And Shopify now is famous for really investing with Stripe and GitHub at one point, investing in Ruby. Well, GitHub was actually too small to be doing that, to be honest with you, too much... And, and Stripe is now large enough, and Shopify is large enough to be investing in, in the core language itself and to be doing that. But now I'm telling you these categor- are you bigger than GitHub? Are you bigger than Shopify? Are you, are you in the same ballpark for them? And even then it should be the exception, not the rule that you're gonna go reinvent all this stuff.
Eiso: So how does a good leader deal with that conversation? Because this is a very common conversation from the moment you are in any decision making power, no matter if it's as a team lead all the way up to a VP of engineering at any size, you're going to encounter the, the brilliant engineer who's coming up, who's come up [00:21:00] often with a brilliant solution, that is the exception. And you are not always self, even at the same experience level as technically so as a leader to be able to, to hold your own, how should you be handling that conversation?
Jason: So it's not about the problem that they're solving. It's about every other person who has to ever touch that code in my opinion. So it- the- the overhead for a company when somebody introduces brand new homegrown tech is high. And it's- I- I don't think that we've ever fully gone and addressed the cost inside a lot of these organizations and see what the total ramification is. But if you write your own language or DSL or blah, blah, blah, and then all of a sudden you have to maintain it, going forward it's gotta have backward and future compatibility. You've gotta train people internally. You've gotta support it on call, all that sort of stuff. Vulnerability management, all, all the life cycle management, that's what actually where the conversation happens.

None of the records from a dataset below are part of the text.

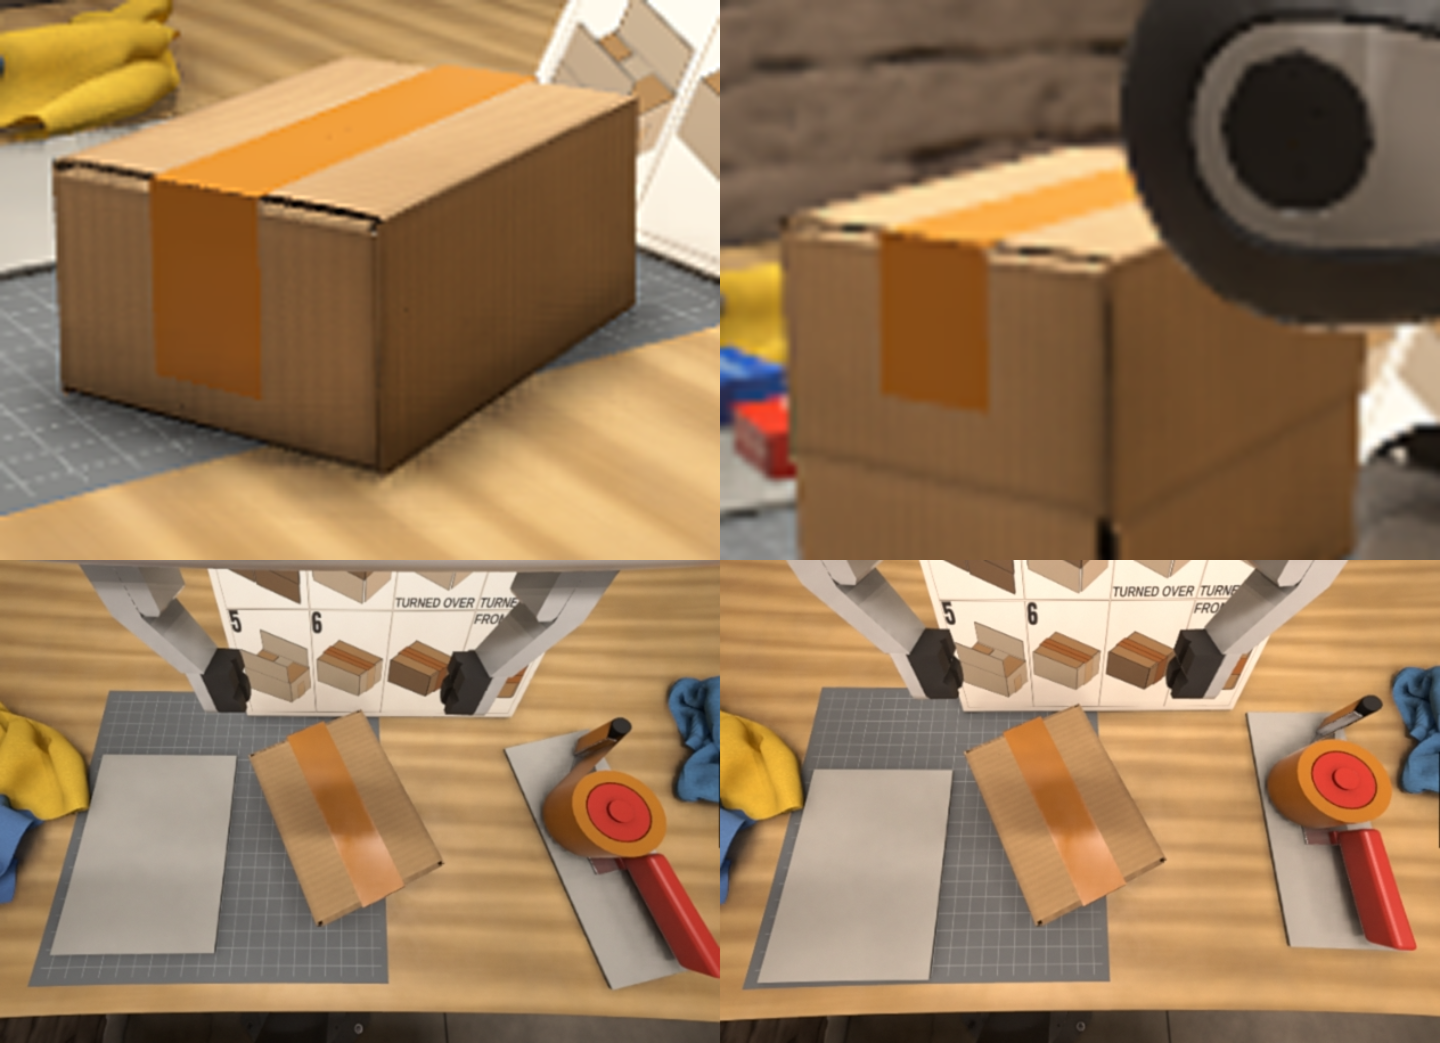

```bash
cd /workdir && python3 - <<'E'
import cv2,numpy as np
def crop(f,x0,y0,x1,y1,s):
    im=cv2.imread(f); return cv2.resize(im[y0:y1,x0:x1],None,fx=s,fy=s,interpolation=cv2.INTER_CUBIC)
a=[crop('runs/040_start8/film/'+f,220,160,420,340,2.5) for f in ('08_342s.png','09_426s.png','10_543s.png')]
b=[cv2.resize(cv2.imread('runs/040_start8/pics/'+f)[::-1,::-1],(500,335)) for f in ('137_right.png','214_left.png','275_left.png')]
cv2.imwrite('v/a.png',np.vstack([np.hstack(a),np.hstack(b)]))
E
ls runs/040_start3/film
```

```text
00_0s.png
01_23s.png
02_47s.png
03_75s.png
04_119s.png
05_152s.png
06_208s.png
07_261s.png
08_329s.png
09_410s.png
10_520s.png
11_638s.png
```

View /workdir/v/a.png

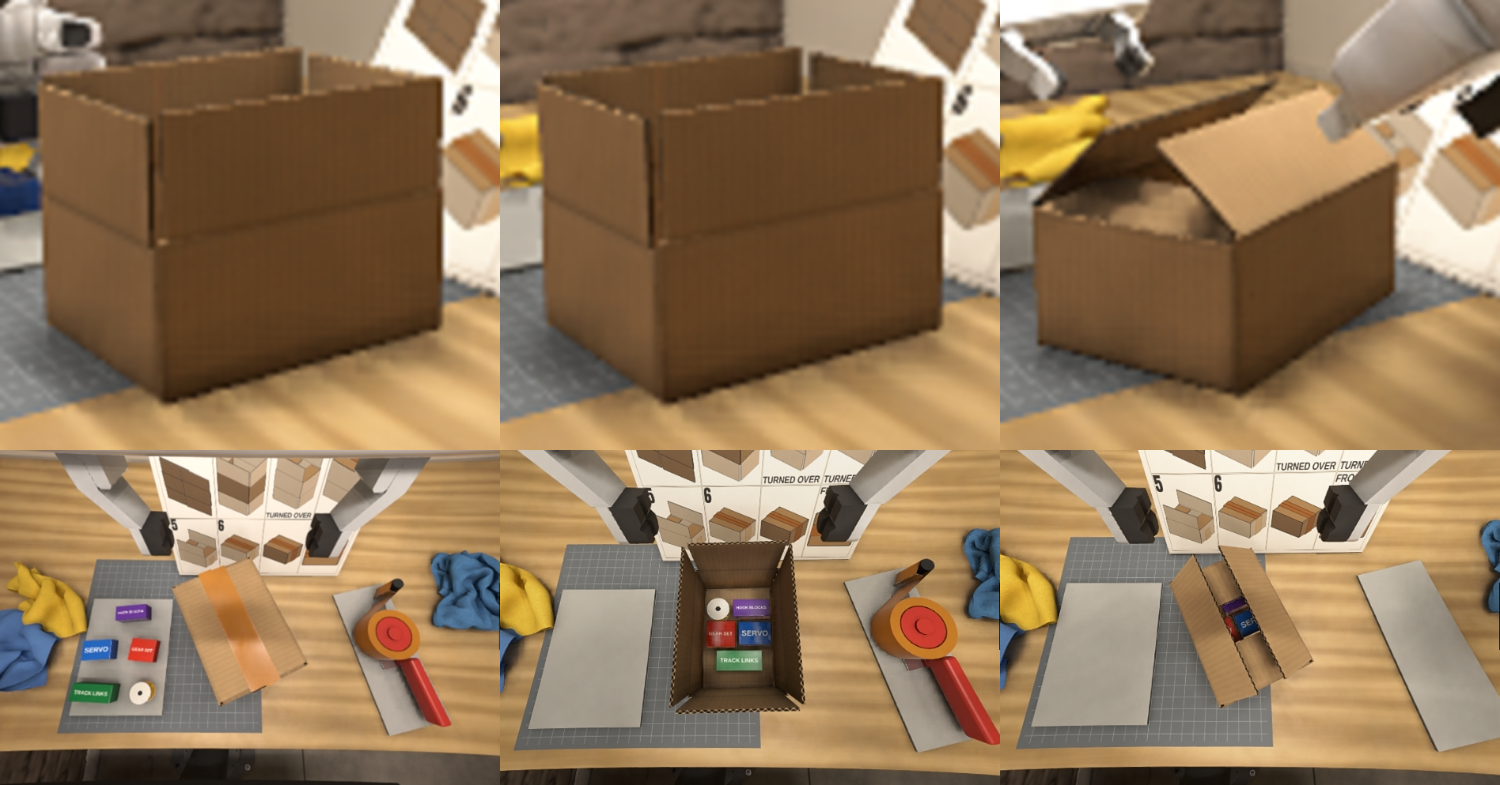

So when someone comes to me and says," I can solve this problem by writing in a [00:22:00] database," that's literally step one. And then step two through nine are about maintaining it, supporting it, upgrading it, training people. And their plan always is step one. And I try to show them that you don't actually have a plan that is actionable nor backable by myself until you get, you know, two through n- t- 10 all the way, thought out as well.
Eiso: So for everybody listening, that's good advice. Ask for step one to ten first.
Jason: And, and it's not that I want people to have it, like this is not waterfall, you don't have to go and like fully bake it out. But if you have not shown me that you've thought this through and understand, this is where it comes into it. It's not like a plan. It's that you've planned it out and you've thought about this and you understand the ramifications. And I can trust that you understand the trade-offs, because you're not asking me to let you spend six months or even two people, three people spend six months writing a database or a new language or a new framework.
You're asking me to invest probably tens of millions of dollars over the course of a couple of [00:23:00] years and dozens upon dozens of people to maintain and support this thing. And so you have to understand those trade-offs and that's effectively, you know, at the end of the day, what they say about executives, is that they're doing resource management or allocation management. That's what I'm trying to do and understand that, and if you've not actually shown that you've understood that it's almost an automatic, no.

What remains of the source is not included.